Compared to the conventional image-based method, our method does not explicitly analyze the vibration signal to determine the vibration frequency. It uses a single feed-forward CNN to directly predict the vibration frequency. No extra algorithm, image or signal processing technique is required, which makes for a fast, simple, and easy cross-platform deployment. In addition, the CNN model used in the proposed method was trained with purely artificial data, making this method scalable to other frequency ranges or higher precision.
This work also has some limitations. The sampling rate of the input video is restricted to the training configuration; a new model must be trained if a different sampling rate of the input video is to be used. Furthermore, only the peak or resonant frequency is estimated, while other frequency components are not determined. The proposed method is vulnerable to variations in the lighting condition, changes in the background of the measurement target, camera shake, and other forms of electric or mechanical noise.
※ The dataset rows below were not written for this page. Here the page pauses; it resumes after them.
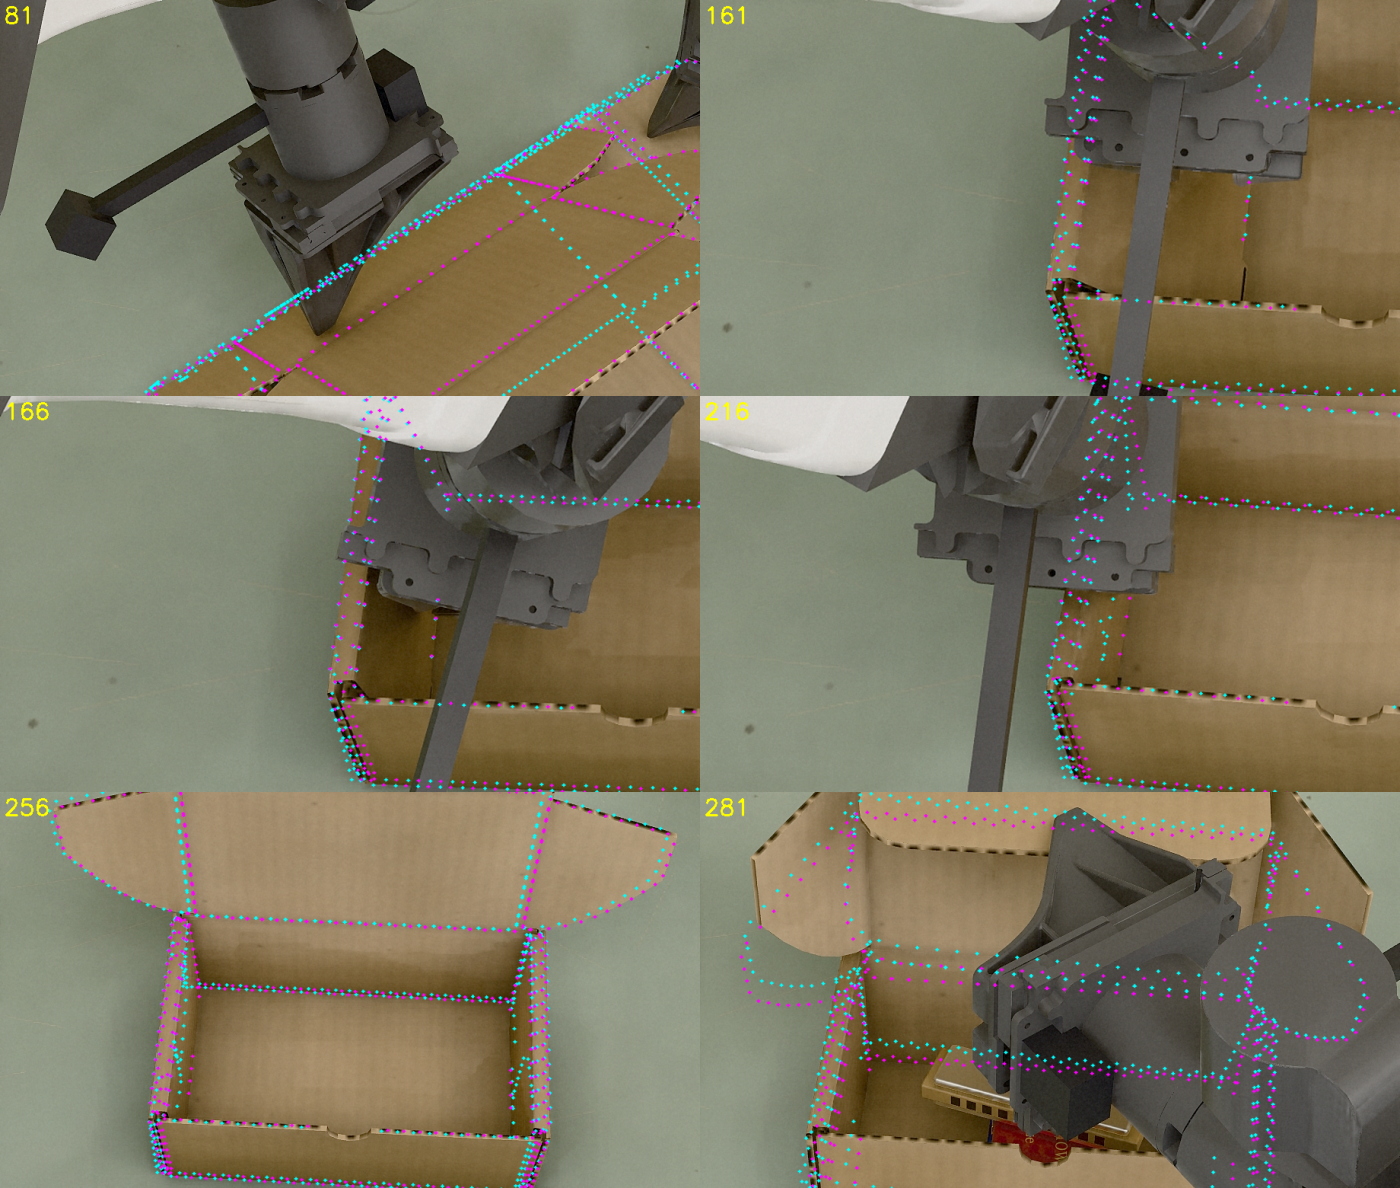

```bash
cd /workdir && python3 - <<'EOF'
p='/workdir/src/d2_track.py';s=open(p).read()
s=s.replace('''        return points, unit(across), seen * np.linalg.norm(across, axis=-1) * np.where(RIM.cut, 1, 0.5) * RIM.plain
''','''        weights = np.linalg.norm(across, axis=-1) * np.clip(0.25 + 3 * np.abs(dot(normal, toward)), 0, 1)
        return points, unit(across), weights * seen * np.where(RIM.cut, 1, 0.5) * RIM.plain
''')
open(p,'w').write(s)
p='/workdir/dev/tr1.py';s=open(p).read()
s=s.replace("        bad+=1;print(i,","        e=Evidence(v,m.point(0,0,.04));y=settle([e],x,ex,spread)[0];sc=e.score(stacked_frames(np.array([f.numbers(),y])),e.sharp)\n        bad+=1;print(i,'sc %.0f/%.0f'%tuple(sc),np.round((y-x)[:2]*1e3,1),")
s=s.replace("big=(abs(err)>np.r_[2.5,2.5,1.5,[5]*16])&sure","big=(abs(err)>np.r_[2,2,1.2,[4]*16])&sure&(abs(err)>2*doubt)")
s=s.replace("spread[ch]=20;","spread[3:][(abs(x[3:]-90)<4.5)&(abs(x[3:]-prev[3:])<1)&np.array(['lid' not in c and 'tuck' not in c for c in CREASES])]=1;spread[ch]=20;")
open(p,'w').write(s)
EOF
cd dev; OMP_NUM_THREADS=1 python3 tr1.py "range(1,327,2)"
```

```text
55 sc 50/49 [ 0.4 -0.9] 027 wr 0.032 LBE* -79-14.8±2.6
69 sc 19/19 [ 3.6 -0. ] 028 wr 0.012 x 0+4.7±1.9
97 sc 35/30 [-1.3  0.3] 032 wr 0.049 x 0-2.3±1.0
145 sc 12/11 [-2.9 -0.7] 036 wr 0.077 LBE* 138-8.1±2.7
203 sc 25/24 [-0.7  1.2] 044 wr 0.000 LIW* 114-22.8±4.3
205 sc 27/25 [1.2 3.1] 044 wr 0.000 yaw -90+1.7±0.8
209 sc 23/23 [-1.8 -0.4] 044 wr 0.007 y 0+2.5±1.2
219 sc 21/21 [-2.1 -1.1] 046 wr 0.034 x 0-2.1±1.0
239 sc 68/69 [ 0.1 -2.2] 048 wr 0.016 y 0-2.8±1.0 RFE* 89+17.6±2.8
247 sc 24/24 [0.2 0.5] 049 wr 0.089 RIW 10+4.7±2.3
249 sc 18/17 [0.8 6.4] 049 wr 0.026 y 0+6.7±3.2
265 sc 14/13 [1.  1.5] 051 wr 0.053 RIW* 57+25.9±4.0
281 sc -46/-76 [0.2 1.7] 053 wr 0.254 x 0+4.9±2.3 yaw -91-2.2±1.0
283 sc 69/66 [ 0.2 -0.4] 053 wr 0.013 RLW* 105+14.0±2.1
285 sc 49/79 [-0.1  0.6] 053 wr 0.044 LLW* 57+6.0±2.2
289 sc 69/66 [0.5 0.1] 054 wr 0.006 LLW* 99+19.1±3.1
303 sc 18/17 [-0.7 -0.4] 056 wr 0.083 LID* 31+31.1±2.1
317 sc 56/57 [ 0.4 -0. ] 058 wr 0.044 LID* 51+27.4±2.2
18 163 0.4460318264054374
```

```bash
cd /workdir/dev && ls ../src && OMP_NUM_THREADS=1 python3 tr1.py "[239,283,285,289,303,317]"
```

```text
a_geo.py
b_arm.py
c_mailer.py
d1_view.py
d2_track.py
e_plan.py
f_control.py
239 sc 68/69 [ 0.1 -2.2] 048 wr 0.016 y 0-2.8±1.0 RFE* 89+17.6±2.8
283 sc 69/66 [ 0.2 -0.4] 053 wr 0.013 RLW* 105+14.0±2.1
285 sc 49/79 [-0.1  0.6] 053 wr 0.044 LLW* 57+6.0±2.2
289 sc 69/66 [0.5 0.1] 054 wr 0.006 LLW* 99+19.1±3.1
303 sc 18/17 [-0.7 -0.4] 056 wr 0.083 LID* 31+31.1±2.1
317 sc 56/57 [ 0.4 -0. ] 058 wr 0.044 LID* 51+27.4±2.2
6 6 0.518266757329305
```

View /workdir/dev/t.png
The method proposed in this paper offers some opportunities for future research. Our method does not require signal preprocessing before feeding into the CNN. A proper signal preprocessing procedure such as signal denoising may improve the performance of the proposed method. The dataset is limited in that it was generated by a simple algorithm and only simple noise was added. The use of a better artificial signal generator that emulates real situations and real noise better will further improve the generalization and robustness of the CNN model in a real-world application.
5. Conclusions
In this work, we propose an artificial neural network for vibration frequency prediction. We also propose an optional operation for result enhancement. Experiments were conducted, including verification test, laboratory experiment, and field experiment. A comparison of the results obtained from the proposed method and that of an industrial vibrometer indicates that the proposed method can predict vibration frequency within acceptable error.
The major limitations of this method are that the input video sampling rate is restricted by the trained model, and it cannot estimate all the frequency components of the target. In the future, we will attempt to address these limitations and further research will be conducted focusing on signal preprocessing and dataset preparation for this method.